1- The first picture (July 5)is somewhat of a rarity in the contest. It is sort of a composite picture. It is yellow Asiatic lilies with the spent heads of the globemaster alium. (remember week 2?) The purple is long gone but the yellow and green work well together. I also find that this picture has more motion that I have had in a picture in a while. In the background there are some hosta leaves accentuating the circular feel from the alium. Is that artistic or what.











2- Then there is blue picture. (April 27) This is a close-up of the Virginia bluebell, with its fancy name of Mertensia Virginica. Don’t you like it when there is an educational dimension to visual fun? The April garden is awash with bluebells. They are really taking over. On the other hand I have started potting them up early in the spring as a way to control their spread. They make great sale plants for my spring sale. They grow from a little vertical tuber. If you pot them up before they get more than an inch or so out of the ground they will bloom nicely in the pot and transplant just fine. Since about 60 million plants come up each spring there are plenty.
You do have to be careful where they grow. They will crowd out certain other spring plants, like the smaller epimedium, but they go well with large hosta. Just look at the bonus pictures this week.

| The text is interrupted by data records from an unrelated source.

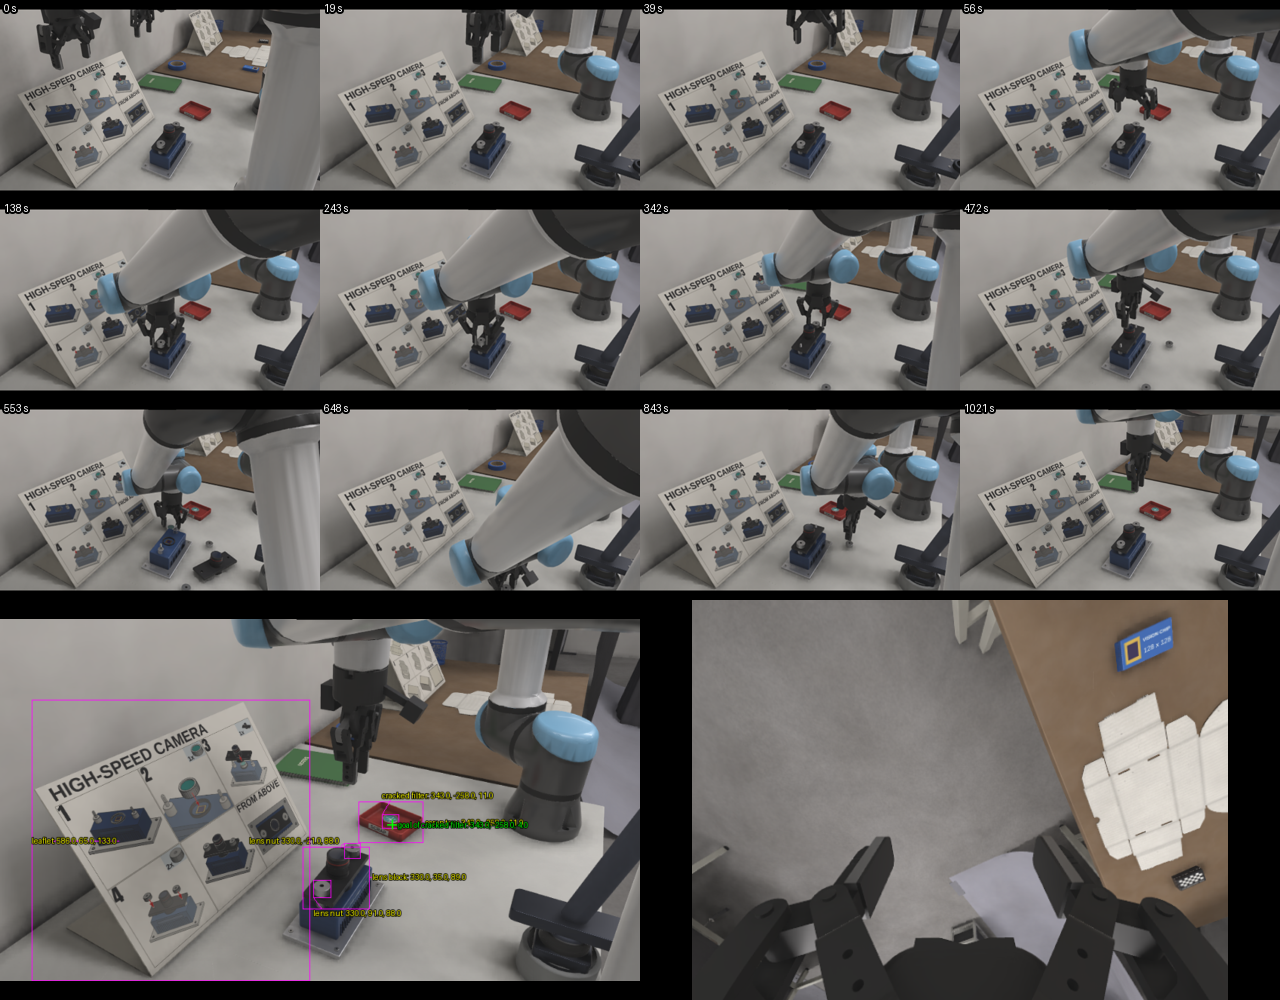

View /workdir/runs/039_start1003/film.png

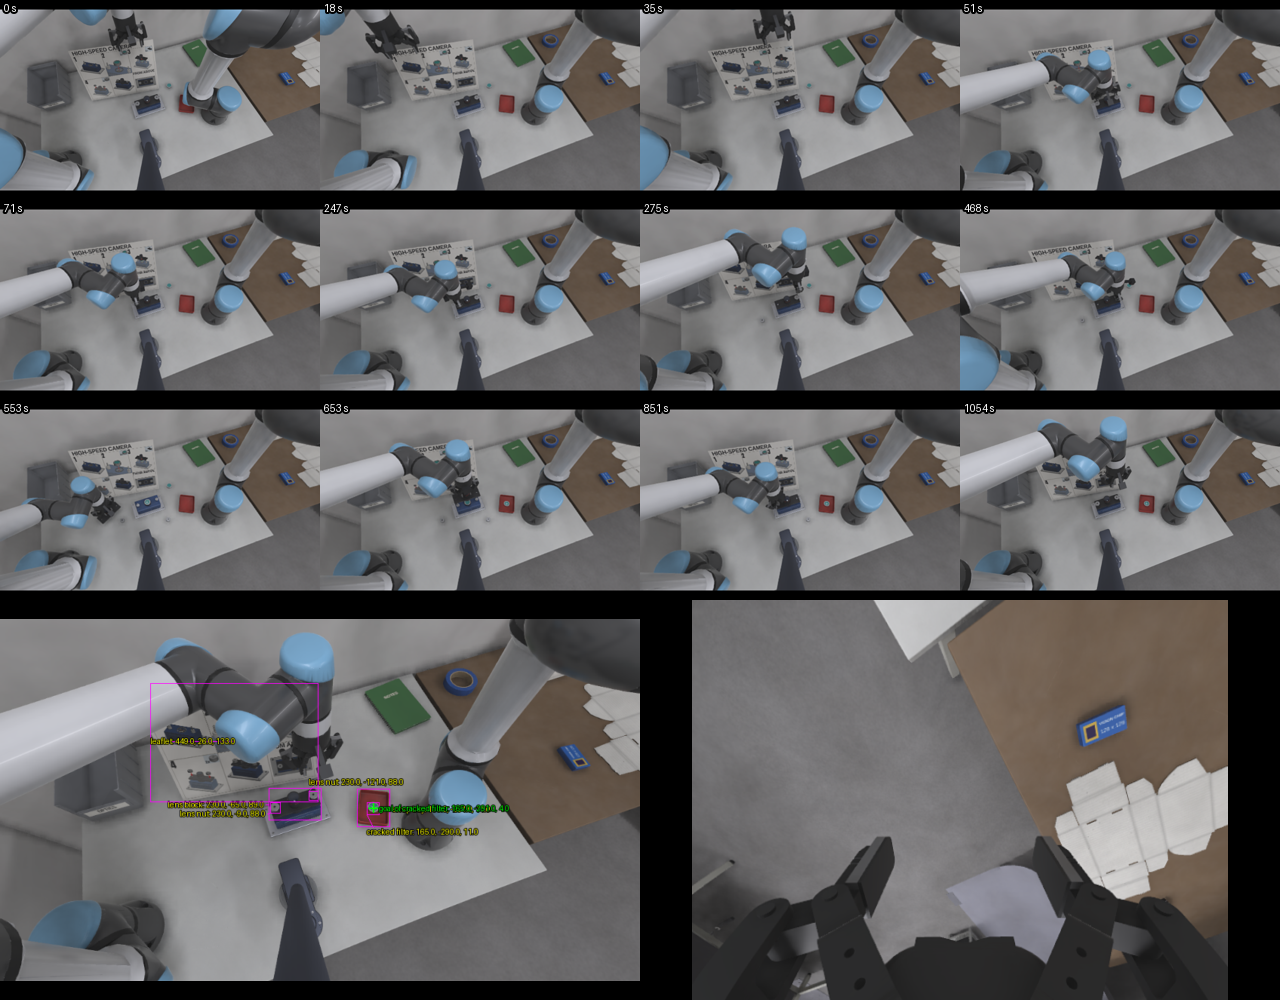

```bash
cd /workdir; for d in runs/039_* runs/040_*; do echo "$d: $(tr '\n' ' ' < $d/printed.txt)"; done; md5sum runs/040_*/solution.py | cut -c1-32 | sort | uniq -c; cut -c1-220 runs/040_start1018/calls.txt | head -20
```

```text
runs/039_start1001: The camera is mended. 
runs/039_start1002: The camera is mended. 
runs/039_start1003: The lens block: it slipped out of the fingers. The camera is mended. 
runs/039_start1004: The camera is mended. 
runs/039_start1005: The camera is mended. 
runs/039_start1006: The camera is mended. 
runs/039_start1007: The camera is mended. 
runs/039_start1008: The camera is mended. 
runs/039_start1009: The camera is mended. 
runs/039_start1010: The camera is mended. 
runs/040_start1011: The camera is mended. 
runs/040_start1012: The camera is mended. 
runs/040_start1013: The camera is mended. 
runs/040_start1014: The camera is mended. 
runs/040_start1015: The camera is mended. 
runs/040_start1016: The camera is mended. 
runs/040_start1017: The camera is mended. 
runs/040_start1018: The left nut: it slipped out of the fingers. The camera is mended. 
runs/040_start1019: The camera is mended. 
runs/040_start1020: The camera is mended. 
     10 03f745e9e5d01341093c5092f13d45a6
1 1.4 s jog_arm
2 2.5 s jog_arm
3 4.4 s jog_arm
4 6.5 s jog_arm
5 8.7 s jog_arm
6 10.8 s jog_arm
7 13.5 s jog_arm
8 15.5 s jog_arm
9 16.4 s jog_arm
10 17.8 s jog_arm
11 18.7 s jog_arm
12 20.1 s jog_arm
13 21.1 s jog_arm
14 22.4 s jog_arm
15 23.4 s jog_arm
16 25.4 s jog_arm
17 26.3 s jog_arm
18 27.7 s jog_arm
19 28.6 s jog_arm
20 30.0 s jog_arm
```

3- Here is the flock of epimedium. (May 1)The variety in the picture is called x. rubrum Sweetheart and it is as vigorous as it is ethereal. What a combination. I am more excited about epimedium than probably any other plant at the moment. This attraction should last at least until the next lily catalogue arrives. Right now I am planning on getting a whole bunch more varieties this spring. Since they are relatively small, it is a little easier to make room for new ones, than if you were getting new peonies. The flowers are so small however that I may need a different camera. I may have to go stimulate the economy at some point. Let me also give you this link to an epimedium website where there are many pictures.
http://home.earthlink.net/~darrellpro/














4- The fourth picture is two white Iceland poppies. (July 5) Iceland poppies are about the most delicate flower in the garden. I can grow them from seed, starting in January. They come in pastel colors. White flowers are special. After the contest is over I may have one week on this blog with just white flowers.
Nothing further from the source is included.